Inspirado no conto de Herman Melville, autor de Moby Dick, o espetáculo chega por aqui, depois de passar por mais de 120 cidades e já contar com três anos de estrada. Selecionado pelo Programa Petrobras Distribuidora de Cultura 2011/2012 e indicado a duas categorias no Prêmio Shell 2008 São Paulo (Melhor Atriz e Melhor Cenário), pode ser visto no Teatro Gasômetro hoje, 28, e amanhã, 29. Entrada franca.
Dirigida por Joaquim Goulart e Daniela Carmona, a montagem é baseada na literatura do século XIX e teve sua adaptação feita pelo dramaturgo espanhol José Sanchis Sinisterra. O espetáculo mostra a relação entre Bartleby, interpretado pela atriz Cácia Goulart, e o advogado, interpretado por Rodrigo Gaion, numa curiosa inversão de papéis. Bartebly resiste às ordens do patrão, usando sempre de forma cortês a frase “Prefiro não”, que desperta uma série de acontecimentos e derruba o sistema de normas, valores e referências de seu superior.
O espetáculo convida o espectador em meio a lirismo, humor e intelectualidade a refletir sobre temas como: o materialismo exacerbado, a difusão da violência, o fracasso ideológico, o individualismo contrastando com a perda da identidade, o nada de vontade, as relações de trabalho e poder em uma sociedade capitalista e alienante.
O cenário é simbólico. Divisórias monocromáticas e pranchetas transparentes retratam a monotonia do ambiente de trabalho e da vida de Bartleby, contrastando com os figurinos, que possuem cores fortes que sintetizam os estados emocionais de cada personagem.
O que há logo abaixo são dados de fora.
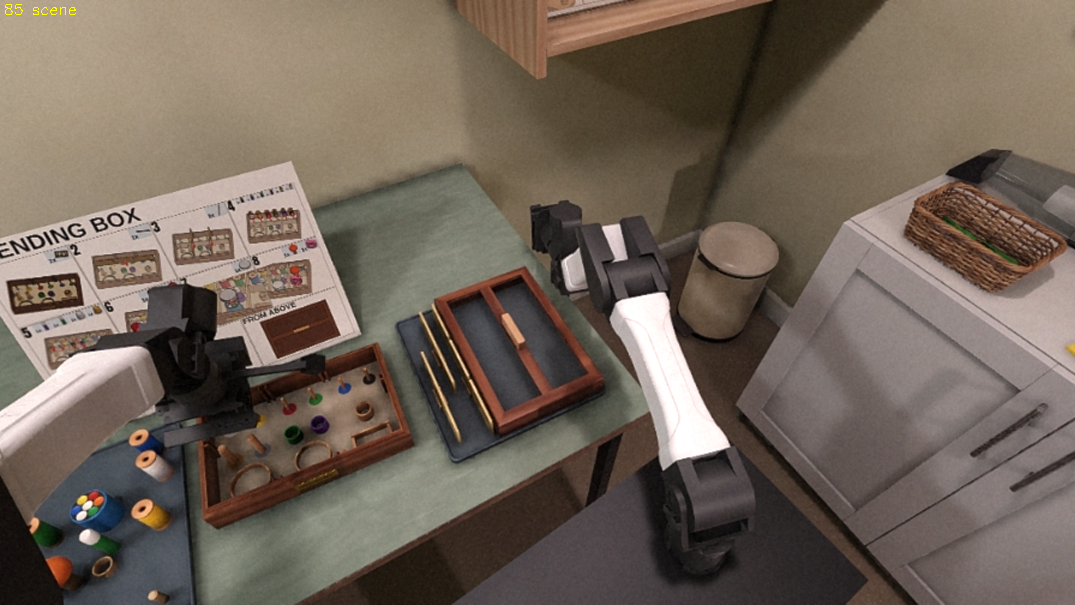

A iluminação dá a sensação de um mundo seco e áspero e a trilha sonora busca dar unidade a esse clima do espetáculo.
Para Cácia Goulart, a frase “Prefiro não” mostra a resistência do protagonista, que aos poucos tira a situação de poder do advogado. “Da perda de identidade à impessoalidade nas relações de trabalho, são muitas as questões implícitas no texto. O voluntarioso advogado e o retraído Bartleby figuram como tese e antítese da noção de status, estratificação social e possibilidades de mudanças no mundo contemporâneo”, comenta.
A relação de poder entre padrão e empregado são questionadas. “A cada resposta evasiva de Bartleby, abre-se a fresta para a entrada do insólito nas atitudes e sentimentos despertados no advogado. Contra essa cortês e inexplicável resistência pacífica do copista estilhaça-se todo o sistema de normas, valores e referências de seu superior. Algo da operação de cópia se corrompe. Agora já não é Bartleby que copia para o advogado, mas o advogado que copia Bartleby”, explica Cácia.
E no meio dessa “conturbada” relação encontramos, além dos momentos de reflexão, cenas hilárias. “O retrato da personalidade excêntrica e inativa de Bartleby garante momentos hilariantes ao espetáculo. E o desconcerto que ele provoca em seu superior não é menos engraçado. O empregador é um homem civilizado e não sabe agir à recusa do súdito (isenta de maldade, ironia ou qualquer sentimento humano). Perde pouco a pouco a compostura. Descontrola-se num desespero crescente, que ironicamente quase lhe rouba a humanidade, transformando este advogado de admirável polidez num ser animalizado. E na mesma medida o conteúdo e a linguagem proposta pela encenação revelam um drama profundo e de alta qualidade”, avalia a atriz.
O processo de construção dos personagens foi cuidadosamente realizado em parceria com o diretor Joaquim Goulart e a preparadora de atores Inês Aranha. Para dar vida à Bartleby, Cácia buscou um olhar inexpressivo e movimentação repetitiva, quase robótica. Já Rodrigo Gaion levou intensidade ao advogado. “O jogo cênico e a construção das personagens sintetizam, sob bases não-realistas, o discurso poético do texto original”, define Cácia.
Serviço
“Bartleby”, da companhia paulista Núcleo Caixa Preta. Dias 28 e 29 de setembro, às 19h, no Teatro Gasômetro (Av. Magalhães Barata, 830). Entrada gratuita (retirar o ingresso com uma hora de antecedência na bilheteria do teatro). Censura: 14 anos.